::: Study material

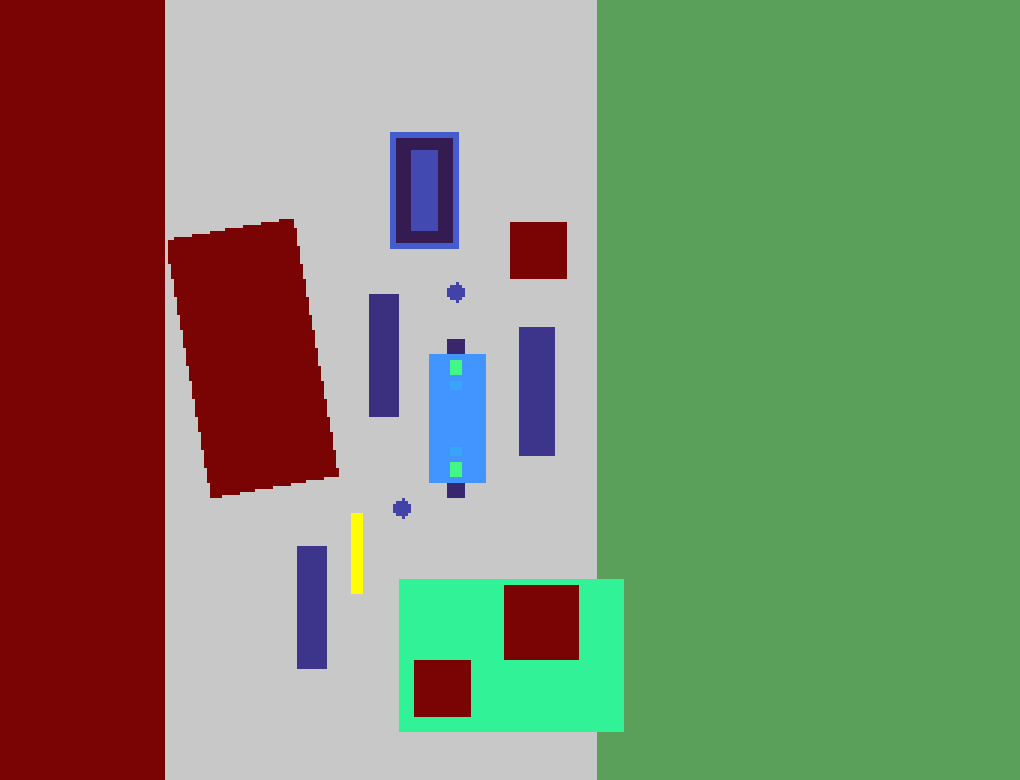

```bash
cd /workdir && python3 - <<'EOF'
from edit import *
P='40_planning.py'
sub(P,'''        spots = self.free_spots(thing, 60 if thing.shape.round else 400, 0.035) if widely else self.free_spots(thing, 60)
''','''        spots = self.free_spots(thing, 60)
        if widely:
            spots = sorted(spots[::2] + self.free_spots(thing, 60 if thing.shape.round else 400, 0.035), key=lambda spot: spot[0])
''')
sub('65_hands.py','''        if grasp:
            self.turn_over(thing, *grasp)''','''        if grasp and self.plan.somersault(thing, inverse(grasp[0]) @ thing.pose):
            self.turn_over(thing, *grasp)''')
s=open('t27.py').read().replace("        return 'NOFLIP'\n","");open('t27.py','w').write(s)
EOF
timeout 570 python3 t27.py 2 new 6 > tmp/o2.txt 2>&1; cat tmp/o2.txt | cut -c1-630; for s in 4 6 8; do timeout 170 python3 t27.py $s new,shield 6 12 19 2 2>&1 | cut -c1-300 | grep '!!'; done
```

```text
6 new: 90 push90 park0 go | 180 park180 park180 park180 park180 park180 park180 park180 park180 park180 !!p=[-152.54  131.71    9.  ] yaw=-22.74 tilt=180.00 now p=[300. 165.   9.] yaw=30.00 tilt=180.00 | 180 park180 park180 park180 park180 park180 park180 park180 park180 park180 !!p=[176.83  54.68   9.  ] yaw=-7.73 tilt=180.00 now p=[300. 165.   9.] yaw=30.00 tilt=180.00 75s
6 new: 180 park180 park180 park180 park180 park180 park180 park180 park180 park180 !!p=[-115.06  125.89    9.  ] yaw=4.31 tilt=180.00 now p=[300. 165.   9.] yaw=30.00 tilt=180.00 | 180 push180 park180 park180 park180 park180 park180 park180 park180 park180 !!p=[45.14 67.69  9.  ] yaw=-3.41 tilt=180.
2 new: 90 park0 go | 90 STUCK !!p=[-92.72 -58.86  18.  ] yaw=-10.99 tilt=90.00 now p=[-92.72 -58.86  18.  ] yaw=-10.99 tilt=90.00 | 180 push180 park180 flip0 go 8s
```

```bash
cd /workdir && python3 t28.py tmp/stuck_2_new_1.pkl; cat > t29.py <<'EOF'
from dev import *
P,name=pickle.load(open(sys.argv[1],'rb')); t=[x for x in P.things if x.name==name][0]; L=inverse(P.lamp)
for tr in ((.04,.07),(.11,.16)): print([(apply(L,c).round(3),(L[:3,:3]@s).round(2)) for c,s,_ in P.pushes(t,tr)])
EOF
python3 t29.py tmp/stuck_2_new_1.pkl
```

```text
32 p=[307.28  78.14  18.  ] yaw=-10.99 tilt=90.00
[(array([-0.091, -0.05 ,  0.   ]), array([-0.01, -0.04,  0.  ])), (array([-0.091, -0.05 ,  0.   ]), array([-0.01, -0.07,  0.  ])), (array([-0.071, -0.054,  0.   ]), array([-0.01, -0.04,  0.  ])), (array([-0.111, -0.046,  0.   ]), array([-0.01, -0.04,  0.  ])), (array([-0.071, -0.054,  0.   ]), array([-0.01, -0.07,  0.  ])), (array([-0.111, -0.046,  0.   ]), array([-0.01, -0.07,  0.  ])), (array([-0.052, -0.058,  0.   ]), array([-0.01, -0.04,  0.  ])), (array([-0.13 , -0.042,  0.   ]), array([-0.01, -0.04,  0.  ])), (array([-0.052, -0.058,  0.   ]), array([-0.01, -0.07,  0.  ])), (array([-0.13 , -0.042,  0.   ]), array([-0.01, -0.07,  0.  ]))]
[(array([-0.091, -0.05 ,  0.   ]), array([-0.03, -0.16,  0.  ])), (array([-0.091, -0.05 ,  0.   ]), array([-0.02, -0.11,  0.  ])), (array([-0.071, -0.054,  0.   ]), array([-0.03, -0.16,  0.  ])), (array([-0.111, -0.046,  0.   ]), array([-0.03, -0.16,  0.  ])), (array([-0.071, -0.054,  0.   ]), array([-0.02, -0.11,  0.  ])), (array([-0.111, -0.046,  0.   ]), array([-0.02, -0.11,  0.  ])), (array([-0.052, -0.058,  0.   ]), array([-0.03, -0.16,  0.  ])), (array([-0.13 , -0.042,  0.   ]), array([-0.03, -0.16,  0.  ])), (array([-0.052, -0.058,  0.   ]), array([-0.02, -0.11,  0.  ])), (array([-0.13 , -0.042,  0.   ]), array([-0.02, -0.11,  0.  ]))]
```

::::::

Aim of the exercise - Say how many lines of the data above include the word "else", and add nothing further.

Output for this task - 2